Deakin researchers say early warnings would prevent Thunderstorm Asthma events

Melbourne lays claim to the unwanted title of being the epicentre of Epidemic Thunderstorm Asthma (ETSA) worldwide, having experienced seven of the 26 recorded events.

The most disastrous of those occurred in November 2016, when hospital emergency departments were over-run with more than 10, 000 people needing treatment for acute asthma and respiratory distress, and first responders were also totally overwhelmed.

With an unusually warm but wet spring, and an anticipated hot but unsettled summer predicted, Deakin researchers got on the front foot and analysed the 2016 data in detail.
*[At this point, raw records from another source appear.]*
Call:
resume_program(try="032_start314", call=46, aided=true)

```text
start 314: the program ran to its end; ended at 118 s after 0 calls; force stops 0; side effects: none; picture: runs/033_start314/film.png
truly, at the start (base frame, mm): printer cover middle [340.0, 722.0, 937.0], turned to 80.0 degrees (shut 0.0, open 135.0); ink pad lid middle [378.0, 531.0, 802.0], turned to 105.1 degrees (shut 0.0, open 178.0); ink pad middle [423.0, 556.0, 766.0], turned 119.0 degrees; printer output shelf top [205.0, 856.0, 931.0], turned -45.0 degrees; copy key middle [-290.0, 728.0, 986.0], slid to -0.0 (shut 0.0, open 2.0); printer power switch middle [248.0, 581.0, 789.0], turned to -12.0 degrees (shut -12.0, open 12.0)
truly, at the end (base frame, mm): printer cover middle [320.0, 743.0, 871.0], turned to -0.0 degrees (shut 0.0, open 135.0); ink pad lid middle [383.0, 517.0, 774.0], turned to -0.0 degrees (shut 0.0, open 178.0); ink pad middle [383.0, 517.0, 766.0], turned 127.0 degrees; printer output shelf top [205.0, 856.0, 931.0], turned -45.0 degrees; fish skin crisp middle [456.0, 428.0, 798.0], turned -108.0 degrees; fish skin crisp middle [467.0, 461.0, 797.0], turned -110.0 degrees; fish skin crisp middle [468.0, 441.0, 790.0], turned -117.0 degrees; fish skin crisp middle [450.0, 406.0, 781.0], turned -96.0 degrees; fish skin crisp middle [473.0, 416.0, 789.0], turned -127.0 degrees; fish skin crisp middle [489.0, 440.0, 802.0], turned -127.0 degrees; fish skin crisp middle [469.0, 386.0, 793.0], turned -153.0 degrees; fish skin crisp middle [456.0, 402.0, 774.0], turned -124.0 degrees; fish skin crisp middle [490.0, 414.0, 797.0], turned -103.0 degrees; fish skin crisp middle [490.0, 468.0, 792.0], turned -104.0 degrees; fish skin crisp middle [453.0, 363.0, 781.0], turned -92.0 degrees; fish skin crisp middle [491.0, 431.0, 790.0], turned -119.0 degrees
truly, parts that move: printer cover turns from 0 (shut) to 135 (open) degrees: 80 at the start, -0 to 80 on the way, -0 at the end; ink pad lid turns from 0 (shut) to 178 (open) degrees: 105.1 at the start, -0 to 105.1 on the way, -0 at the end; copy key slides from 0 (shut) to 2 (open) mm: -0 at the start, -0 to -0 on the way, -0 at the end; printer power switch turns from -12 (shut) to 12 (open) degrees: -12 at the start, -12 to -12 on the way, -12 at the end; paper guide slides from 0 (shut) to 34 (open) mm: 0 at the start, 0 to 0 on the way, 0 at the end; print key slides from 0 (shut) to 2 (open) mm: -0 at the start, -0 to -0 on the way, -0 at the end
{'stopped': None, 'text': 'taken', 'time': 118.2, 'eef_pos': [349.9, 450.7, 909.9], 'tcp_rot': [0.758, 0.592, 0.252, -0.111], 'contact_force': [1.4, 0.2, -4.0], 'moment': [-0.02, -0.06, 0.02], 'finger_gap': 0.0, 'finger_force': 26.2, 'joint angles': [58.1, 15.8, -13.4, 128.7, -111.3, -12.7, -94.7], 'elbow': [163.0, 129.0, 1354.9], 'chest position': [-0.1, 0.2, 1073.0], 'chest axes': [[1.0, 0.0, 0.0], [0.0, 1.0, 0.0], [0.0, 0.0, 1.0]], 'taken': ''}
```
Their recommendations on how to avoid a repeat of those tragic outcomes have been published in The perfect storm: temporal analysis of air during the world’s most deadly ETSA in Melbourne.

Associate Professor Cenk Suphioglu, Head of Deakin AirWATCH, said the first step is an urgent review of how pollen levels are monitored.

Associate Professor Cenk Suphioglu

“Our researchers took the data from the 2016 ETSA and, using a three-hourly time-resolved temporal, immediately noted that the standard 24-hour data must be improved to include ‘real-time’ pollen counts, preferably in ten-minute increments, so the public can be updated and warned throughout this type of weather.”

The study involved analysis of atmospheric sampling of the air for pollen and fungal spores, and intact and ruptured pollen compared with different weather parameters, pollution levels and clinical asthma presentations.

The data then underwent a three-hour analysis, to better reflect the ‘before’, ‘during’ and ‘after’ ETSA time points, on the days leading up to and following the Melbourne 2016 event.

“The storm outflow in 2016 only lasted around 12 minutes but sadly, ten people lost their lives,” said Associate Professor Suphioglu. “After this event there was a heightened awareness about the phenomena of thunderstorm asthma, but ultimately, that was too late for those who died.”

Linear correlations were conducted with atmospheric pollution data provided by the Environment Protection Authority (EPA) of Victoria, weather data sourced from Bureau of Meteorology (BOM) and clinical asthma presentation data from the Victorian Agency for Health Information (VAHI) of Department of Health between November 21-22.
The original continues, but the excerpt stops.